第34回賣茶流名古屋地区総会 令和7年6月29日
梅雨明け近い厳しい暑さの中、宗匠及び名古屋地区幹部の皆様に加え地区メンバー、近隣地区の幹部の皆様のご列席の下、浄元寺に於いて第34回名古屋地区総会が開催されました。
総会では、皆様のご協力で事業報告、会計報告など議案報告・審議は滞りなく終了。引き続き参加者の皆様には、加藤隆士氏(日本ランドスケープアーキテクト連盟理事)による「なるほど!日本庭園~日本庭園の楽しみ方~」と題したご講演、「乞巧奠(きっこうでん)」をテーマにした煎茶席をお楽しみいただきました。煎茶席はNHK文化センターメンバーが担当いたしました。
加藤氏による日本庭園の楽しみ方に関わるご講演は、日本庭園という時代背景を反映した「芸術品」はどのようなニーズから作られ、どのように鑑賞すべきか、という楽しみ方のポイントが示唆されたもの。
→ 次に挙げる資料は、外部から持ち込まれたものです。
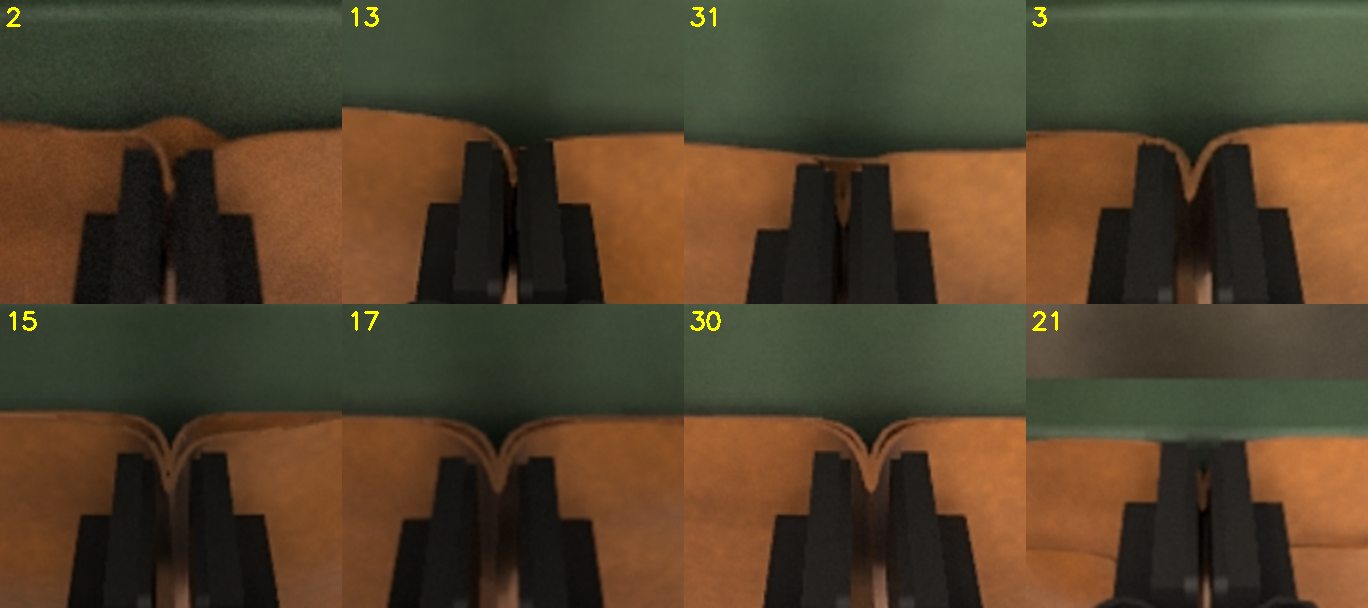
実際の庭園の構造を、時代を追いながら観察し、古代からの神が宿り、神仙思想が反映される時代から戦いの時代まで続く精神性のある庭、そして戦いの時代が終わり現代に至る精神性が薄く、人が楽しむ庭へと、庭づくりが何をニーズにして変化していったかが具体的に語られました。これまで漫然と「美しい庭」としてだけ眺めていた庭が、ひとたび時代のニーズという鑑賞ポイントを理解して眺めることにより、新たな作庭家の意図が見えるようになり、有名な庭にも更なる奥深さがあることが分かった大変貴重な時間となりました。
続く煎茶席では七夕にちなんで、佐藤リーダー発案の「乞巧奠」をテーマに、冷煎を提供する席作りをさせていただきました。乞巧奠とは、牽牛と織姫の2つの星に女児の裁縫技芸の向上を願う中国の行事で、七夕の原型とも言われているものです。今でも冷泉家では、2つの星にお供えをして和歌を詠むなど伝統行事が行われ、陰陽五行説に則った5色(青・赤・黄・白・黒)の飾り付けを行うならわしがあるとの事です。これら乞巧奠の由来、伝統行事などを念頭に、いつも一緒にお稽古をしている先輩方と、手持ちの新旧取り交ぜた茶器や、色鮮やかな飾りを持ち寄り、天の川と星をイメージしたお菓子を選び、寄付から茶席に至るまでの室礼をワイワイ楽しく検討し、ワンチームで席作りを行いました。チームでの席づくりは誰にとっても初めての経験で、至らぬ点は多々あったかと思いますが、宗匠や田畑顧問には「皆で寄せ集めた道具なのに統一感がある」とご評価をいただき、またお茶席に入られた皆様にも「とてもテーマに合った室礼だった」などとお声掛けをいただくことができました。お客様に楽しんでいただける席になったのではないかと思います。
今回このように「茶席の室礼を自分たちで考案する」という貴重な研鑽の場を通して、お茶を美味しく淹れるだけではなく、お客様に喜んでいただける席づくりをすることが「煎茶道の醍醐味」ではないかと、未熟ながらも感じる事が出来る良い機会となりました。
ご講演や、煎茶席の準備・運営を通して、改めて日本文化の素晴しさを知ることが出来ました。このような機会を与えていただいたことに感謝申し上げると共に、活動を通してご指導をいただきました諸先輩方に篤く御礼を申し上げます。